Flexible fibers embedded with sensors and light sources have been used to manipulate and monitor the connections between the brain and the digestive tract of freely moving mice. [Image: MIT]
Scientists at the Massachusetts Institute of Technology (MIT) and Duke University in the United States have reportedly created multifunctional optical fibers that can be used to probe and control the neuronal circuits connecting the brain to the digestive system (Nat. Biotechnol., doi: 10.1038/s41587-023-01833-5). By embedding sensors, light sources, electrodes and microfluidic channels into polymer fibers, the researchers created implantable devices that they say allowed them to manipulate sensory cells inside the intestines of freely moving mice.

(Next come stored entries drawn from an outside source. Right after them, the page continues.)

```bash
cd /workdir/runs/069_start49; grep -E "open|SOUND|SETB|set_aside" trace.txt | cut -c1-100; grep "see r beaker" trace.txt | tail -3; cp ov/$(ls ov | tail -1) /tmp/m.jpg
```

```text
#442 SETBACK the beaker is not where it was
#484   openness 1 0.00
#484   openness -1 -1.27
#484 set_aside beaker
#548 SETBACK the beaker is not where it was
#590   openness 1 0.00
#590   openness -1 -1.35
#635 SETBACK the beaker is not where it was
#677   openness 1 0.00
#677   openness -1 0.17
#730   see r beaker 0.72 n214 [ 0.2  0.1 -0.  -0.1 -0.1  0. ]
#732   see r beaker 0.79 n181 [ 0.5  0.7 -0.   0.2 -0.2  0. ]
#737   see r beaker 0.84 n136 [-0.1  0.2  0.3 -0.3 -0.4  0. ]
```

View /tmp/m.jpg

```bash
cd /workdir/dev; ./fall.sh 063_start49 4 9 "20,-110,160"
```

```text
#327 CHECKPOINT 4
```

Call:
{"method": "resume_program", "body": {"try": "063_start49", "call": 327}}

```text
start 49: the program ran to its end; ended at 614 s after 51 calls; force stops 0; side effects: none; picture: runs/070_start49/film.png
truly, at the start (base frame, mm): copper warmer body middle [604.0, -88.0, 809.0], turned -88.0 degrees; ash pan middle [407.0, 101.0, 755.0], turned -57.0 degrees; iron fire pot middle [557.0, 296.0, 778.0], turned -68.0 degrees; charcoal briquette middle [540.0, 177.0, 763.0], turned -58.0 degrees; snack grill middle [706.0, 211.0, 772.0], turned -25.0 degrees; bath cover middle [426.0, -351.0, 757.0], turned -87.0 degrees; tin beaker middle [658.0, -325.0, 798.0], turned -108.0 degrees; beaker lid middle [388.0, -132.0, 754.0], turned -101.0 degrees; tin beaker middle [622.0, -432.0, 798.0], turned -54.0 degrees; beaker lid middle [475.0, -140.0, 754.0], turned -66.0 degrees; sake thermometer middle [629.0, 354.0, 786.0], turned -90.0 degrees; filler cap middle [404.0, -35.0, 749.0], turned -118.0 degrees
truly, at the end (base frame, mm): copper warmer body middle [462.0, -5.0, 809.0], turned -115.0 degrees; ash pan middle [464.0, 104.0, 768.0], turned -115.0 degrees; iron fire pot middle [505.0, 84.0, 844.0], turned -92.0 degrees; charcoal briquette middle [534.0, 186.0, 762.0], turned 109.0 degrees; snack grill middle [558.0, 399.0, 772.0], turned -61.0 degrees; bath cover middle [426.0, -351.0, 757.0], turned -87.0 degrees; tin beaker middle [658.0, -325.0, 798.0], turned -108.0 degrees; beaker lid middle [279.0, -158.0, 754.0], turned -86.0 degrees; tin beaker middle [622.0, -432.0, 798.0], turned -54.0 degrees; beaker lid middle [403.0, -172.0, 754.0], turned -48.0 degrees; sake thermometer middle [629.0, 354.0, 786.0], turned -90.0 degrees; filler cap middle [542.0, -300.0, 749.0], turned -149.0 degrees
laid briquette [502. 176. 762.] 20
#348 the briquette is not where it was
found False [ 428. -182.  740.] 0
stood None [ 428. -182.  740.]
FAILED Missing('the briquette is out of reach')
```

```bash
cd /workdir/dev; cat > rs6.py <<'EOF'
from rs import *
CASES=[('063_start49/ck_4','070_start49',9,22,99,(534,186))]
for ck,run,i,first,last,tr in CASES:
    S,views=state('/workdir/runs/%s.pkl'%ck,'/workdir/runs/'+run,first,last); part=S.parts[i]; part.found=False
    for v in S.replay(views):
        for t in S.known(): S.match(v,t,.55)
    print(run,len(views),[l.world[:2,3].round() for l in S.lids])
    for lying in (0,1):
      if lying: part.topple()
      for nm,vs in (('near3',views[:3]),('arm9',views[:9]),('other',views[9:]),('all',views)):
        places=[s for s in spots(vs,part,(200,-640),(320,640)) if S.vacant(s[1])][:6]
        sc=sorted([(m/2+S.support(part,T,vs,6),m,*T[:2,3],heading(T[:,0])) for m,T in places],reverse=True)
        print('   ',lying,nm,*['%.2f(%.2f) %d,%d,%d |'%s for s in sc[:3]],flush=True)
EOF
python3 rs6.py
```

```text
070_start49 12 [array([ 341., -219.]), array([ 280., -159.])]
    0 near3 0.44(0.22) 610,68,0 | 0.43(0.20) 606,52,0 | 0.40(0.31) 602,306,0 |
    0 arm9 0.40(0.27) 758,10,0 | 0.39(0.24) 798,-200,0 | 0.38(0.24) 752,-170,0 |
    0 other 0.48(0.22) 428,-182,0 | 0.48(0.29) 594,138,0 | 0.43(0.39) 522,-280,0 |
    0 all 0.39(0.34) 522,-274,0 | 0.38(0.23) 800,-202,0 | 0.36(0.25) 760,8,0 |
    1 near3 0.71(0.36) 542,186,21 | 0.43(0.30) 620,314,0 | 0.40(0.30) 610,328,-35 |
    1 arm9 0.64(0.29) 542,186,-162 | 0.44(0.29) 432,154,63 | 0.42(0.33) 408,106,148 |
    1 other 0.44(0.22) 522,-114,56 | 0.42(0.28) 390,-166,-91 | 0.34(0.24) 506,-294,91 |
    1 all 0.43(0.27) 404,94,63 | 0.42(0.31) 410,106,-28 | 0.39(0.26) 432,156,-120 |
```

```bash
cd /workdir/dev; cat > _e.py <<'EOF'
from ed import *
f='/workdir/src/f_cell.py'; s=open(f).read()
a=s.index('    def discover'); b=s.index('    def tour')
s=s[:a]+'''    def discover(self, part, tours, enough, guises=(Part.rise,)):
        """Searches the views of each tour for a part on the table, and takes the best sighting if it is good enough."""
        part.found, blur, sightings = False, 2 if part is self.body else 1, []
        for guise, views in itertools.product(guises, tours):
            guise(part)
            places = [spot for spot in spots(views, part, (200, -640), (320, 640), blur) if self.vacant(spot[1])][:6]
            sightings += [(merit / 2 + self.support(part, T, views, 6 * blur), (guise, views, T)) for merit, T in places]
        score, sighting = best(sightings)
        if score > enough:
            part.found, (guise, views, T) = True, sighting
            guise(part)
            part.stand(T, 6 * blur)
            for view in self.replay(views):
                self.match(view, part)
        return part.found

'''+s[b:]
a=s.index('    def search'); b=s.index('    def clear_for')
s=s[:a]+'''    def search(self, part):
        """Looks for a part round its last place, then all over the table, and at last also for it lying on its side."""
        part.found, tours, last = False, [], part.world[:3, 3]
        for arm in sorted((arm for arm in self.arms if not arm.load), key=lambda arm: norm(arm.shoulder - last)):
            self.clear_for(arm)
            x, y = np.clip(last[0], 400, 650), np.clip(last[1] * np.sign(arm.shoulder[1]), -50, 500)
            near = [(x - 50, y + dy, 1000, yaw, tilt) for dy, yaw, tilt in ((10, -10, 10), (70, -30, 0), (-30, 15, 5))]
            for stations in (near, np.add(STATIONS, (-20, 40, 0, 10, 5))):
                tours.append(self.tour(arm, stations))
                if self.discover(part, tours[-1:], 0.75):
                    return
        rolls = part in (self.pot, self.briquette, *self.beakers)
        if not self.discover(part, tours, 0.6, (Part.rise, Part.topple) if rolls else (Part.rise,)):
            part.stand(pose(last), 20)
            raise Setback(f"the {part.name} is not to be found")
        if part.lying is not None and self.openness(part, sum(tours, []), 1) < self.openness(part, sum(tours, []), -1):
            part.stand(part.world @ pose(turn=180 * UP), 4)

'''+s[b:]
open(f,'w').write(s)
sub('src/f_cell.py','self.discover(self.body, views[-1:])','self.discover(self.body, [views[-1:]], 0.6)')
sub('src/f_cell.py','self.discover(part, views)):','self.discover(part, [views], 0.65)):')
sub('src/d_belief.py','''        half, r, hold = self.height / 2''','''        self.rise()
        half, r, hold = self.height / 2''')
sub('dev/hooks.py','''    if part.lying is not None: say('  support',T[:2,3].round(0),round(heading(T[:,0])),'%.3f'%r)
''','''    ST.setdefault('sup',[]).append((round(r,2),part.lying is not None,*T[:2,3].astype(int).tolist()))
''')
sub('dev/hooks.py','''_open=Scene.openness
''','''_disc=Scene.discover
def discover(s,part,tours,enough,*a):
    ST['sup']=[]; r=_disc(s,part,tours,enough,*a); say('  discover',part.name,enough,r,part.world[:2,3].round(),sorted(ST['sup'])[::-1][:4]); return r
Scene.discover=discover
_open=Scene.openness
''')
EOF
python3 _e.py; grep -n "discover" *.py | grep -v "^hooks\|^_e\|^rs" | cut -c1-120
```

The multifunctional fibers provide a wireless interface for optogenetic stimulation, which allows biological processes to be probed with millisecond precision by activating light-sensitive molecules within specific cells. In this study, the aim was to measure signals passing between the brain and the nervous system of the gut, which control feelings of hunger and satiety through both neuronal communication and hormone release.
Probing and controlling
The fiber-based devices were fabricated using thermal drawing, a single-step process that allows multiple microelectronic components to be incorporated into a continuous length of fiber—including micro-LEDs for optogenetics, thermal sensors for measuring tissue temperature, and microfluidic channels for drug and gene delivery. The drawing process can also be adapted to create more rigid implants for use in the brain, as well as softer and more compliant versions that can be inserted into the tortuous digestive tract without damaging the lining.
By stimulating cells that produce cholecystokinin, a hormone that creates a feeling of fullness, the researchers were able to suppress the appetite of animals that had not eaten for several hours.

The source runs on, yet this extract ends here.